As it was a beautiful afternoon, I determined that I would probably give the lawns a cut this afternoon. It is only eight days since the last cut but every extra day over a week seems to make the grass grow like mad. I was just contemplating this when the doorbell rang and it was our chiropodist on her monthy visit. Although she was on our ‘planning board’ I had forgotten to look at it so it was a complete surprise for us. Her parting shot to to us as she left was that I now had no excuse for not doing the lawns so I started at a time much later than normal but managed to get everything done by 6.00 in time for the 6.00pm news and a little treat of icecream for our tea.
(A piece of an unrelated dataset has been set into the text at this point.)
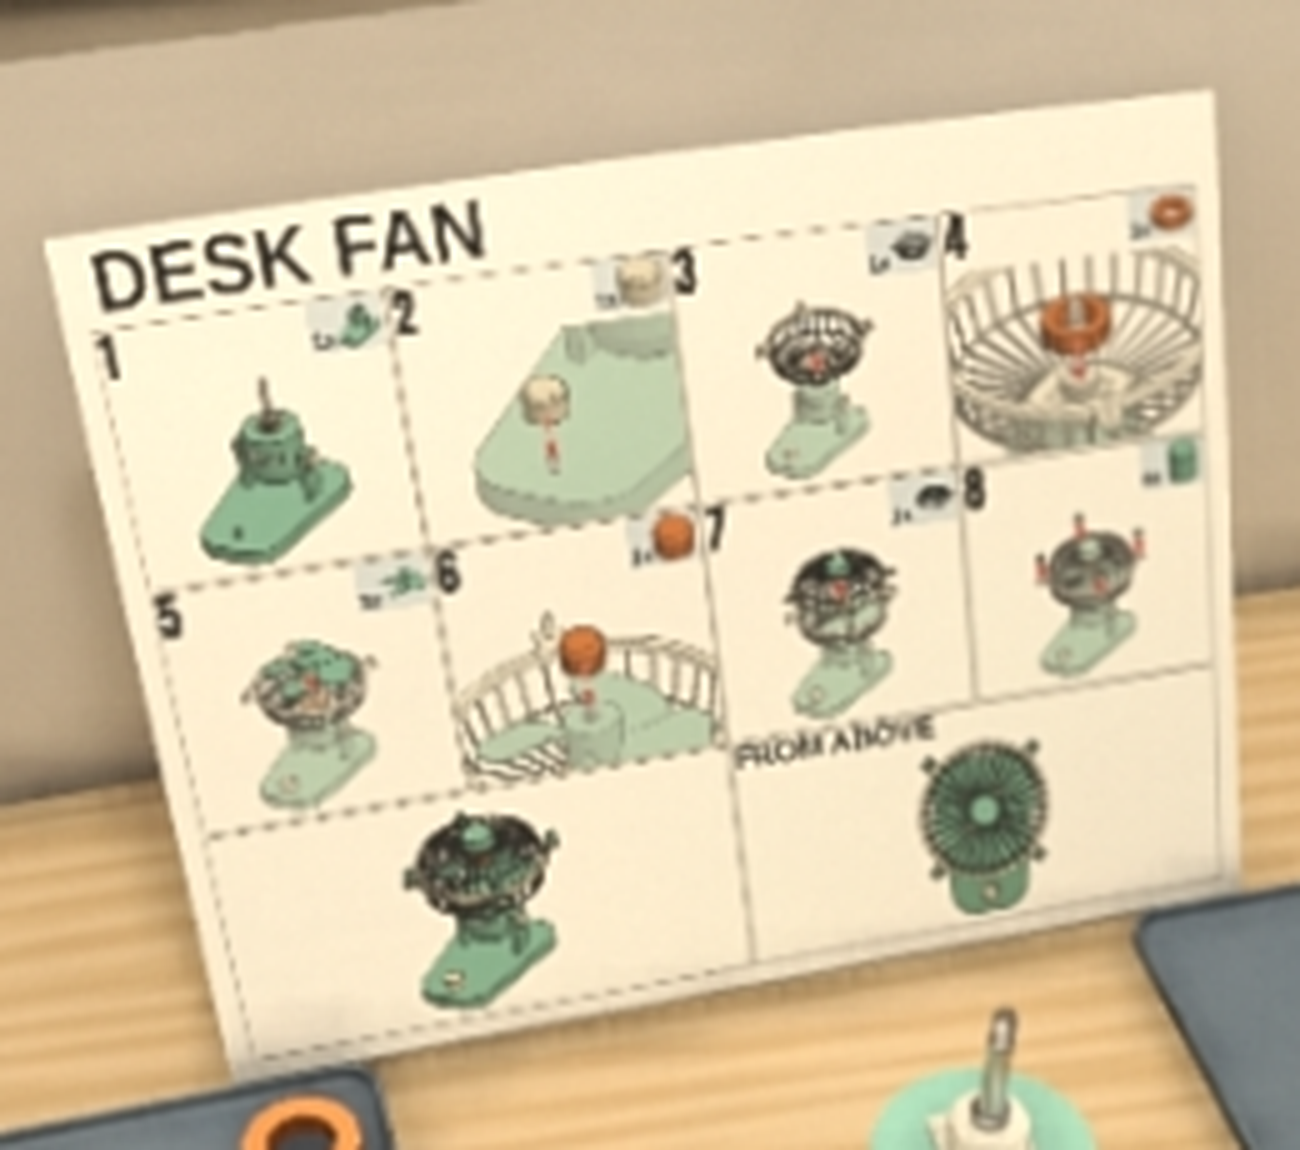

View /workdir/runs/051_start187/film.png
Earlier in the day and waiting for us when we got back from our morning out was a 3 CD package of Joan Baez CDs’s. These were very reasonably priced for a 3 CD collection so we immediately put on one of them and were suitably transported. Why Meg and I are so enamoured with Joan Baez was that we followed the records we had made whilst we university students in the mid 1960s. Joan Baez has a very distinctive voice and tended to write most of her own material, accompanying herself on a guitar. She also has the amazing diction so you can generally comprehend every word in the song – these are often of a very wistful nature. One particular track is her rendition of ‘House of the Rising Sun’ – forget about the raucous Animals versiom for here we have the pure diction recorded when she was just 18. The background of the song is as follows. The folk music historian Alan Lomax recorded a version in 1937 by a 16-year-old girl named Georgia Turner. In this context, it is sung in the first person, present tense with the singer lamenting how the House of the Rising Sun has ruined her life. In this traditional folk version, the main character is either a prostitute or a prisoner. The Animals changed it to a gambler to make their version more radio-friendly.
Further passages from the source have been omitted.